How the Browser Stores State

Chapter 1
How the Browser Stores State
Cookies, localStorage, sessionStorage, and IndexedDB — what each one is actually for, compared side by side

HTTP itself has no memory — every request to a server is, by design, completely independent of the last. Everything that makes a website feel "stateful" (staying logged in, remembering a shopping cart, keeping a dark-mode preference) depends on the browser storing something locally between requests. There are four main ways it does this, and this chapter is about understanding which tool fits which job — a distinction that gets directly relevant in later chapters covering cookie attributes, tracking prevention, and the real browser warning that prompted this course.

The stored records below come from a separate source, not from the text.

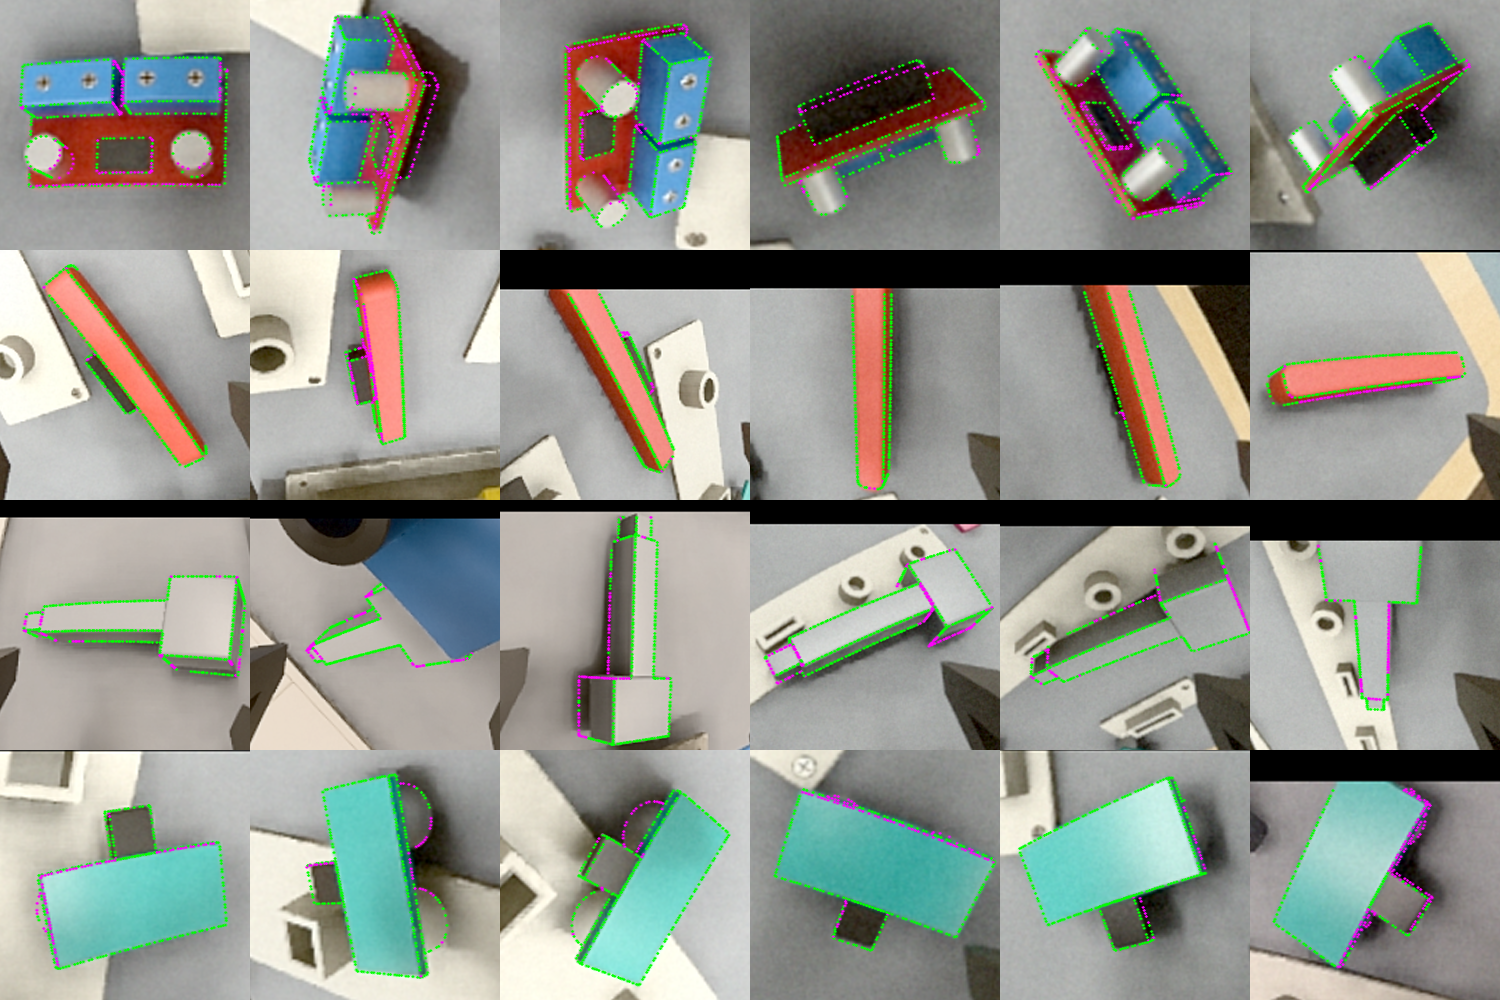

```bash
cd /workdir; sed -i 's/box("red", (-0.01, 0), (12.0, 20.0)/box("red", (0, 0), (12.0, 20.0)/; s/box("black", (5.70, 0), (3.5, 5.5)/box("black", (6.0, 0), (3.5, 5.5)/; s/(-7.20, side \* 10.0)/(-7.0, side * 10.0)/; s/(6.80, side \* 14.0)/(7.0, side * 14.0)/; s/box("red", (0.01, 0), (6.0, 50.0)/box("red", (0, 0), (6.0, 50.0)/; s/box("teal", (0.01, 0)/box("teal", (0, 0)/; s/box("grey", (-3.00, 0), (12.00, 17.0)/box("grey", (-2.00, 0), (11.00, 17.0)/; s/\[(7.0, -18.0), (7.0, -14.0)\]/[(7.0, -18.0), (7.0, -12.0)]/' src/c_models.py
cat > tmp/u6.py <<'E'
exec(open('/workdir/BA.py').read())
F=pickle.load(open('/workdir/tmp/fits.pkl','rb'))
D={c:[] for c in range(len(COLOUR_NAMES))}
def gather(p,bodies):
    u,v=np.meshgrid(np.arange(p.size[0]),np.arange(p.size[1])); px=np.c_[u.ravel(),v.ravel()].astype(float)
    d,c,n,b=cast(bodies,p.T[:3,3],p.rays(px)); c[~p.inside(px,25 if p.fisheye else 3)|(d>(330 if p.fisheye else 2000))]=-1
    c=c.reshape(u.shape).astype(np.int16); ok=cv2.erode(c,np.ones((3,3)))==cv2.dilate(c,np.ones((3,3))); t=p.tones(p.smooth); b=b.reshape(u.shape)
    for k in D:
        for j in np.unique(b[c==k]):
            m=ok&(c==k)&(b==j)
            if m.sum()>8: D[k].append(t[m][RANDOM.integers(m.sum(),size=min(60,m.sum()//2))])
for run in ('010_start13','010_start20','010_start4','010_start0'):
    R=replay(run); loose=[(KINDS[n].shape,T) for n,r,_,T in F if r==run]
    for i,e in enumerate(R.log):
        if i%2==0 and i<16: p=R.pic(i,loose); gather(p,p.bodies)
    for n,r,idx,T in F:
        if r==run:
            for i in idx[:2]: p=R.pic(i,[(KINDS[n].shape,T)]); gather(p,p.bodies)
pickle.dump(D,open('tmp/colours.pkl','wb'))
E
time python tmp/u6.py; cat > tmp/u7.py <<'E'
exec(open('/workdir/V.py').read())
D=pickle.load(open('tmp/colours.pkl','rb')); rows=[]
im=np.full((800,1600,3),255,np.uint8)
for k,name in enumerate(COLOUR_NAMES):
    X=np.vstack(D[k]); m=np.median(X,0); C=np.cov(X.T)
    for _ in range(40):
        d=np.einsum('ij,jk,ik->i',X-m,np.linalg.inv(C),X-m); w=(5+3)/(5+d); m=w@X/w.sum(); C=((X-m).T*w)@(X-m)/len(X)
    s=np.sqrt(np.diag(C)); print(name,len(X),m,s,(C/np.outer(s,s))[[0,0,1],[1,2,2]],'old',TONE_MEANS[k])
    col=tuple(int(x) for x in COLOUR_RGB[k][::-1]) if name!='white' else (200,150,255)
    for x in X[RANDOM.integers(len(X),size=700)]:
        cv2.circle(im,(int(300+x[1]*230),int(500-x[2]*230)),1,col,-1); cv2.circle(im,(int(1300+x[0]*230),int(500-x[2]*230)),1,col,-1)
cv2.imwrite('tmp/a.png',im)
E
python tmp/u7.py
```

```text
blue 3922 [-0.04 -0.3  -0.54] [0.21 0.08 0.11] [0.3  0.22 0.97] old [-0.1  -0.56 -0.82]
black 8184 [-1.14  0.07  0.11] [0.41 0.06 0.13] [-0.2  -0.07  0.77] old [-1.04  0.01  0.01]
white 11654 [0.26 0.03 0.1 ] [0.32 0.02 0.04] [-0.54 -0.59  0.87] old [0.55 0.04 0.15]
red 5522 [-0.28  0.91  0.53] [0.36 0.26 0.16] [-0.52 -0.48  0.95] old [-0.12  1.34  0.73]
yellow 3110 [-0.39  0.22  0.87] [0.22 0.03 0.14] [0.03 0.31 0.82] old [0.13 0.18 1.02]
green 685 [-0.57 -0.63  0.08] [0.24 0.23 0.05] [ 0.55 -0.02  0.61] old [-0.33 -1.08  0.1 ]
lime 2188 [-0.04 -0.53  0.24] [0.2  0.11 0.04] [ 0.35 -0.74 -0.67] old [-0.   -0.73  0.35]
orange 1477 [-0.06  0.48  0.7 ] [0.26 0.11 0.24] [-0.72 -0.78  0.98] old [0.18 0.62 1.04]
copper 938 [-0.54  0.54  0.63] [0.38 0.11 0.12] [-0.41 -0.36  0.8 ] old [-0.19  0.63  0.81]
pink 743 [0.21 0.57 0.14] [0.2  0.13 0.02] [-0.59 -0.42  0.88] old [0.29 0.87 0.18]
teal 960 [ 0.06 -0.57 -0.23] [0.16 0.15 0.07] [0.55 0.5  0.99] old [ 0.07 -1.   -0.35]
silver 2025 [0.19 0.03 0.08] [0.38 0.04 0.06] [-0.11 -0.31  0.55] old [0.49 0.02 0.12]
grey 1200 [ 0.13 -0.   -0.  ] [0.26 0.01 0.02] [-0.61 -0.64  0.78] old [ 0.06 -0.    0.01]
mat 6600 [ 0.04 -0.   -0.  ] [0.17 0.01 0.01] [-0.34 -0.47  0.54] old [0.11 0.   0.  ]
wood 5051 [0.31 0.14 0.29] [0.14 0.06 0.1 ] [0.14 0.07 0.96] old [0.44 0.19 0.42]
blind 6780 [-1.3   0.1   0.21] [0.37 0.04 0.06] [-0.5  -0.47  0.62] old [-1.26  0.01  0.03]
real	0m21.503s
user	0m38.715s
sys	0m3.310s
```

The Four Storage Mechanisms

🍪 Cookies
The oldest mechanism — small pieces of text, automatically sent back to the server with every matching HTTP request. The only storage type the server can both set and read directly.
📦 localStorage
A simple key-value store, accessible only via JavaScript, that persists indefinitely until explicitly cleared. Never sent to the server automatically.
📋 sessionStorage
Identical API to localStorage, but scoped to a single tab — cleared the moment that tab or window closes. Useful for state that genuinely shouldn't outlive the current visit.
🗄️ IndexedDB
A genuine client-side database — structured, queryable, capable of storing much larger and more complex data than the other three. Overkill for a simple preference flag, essential for offline-capable apps.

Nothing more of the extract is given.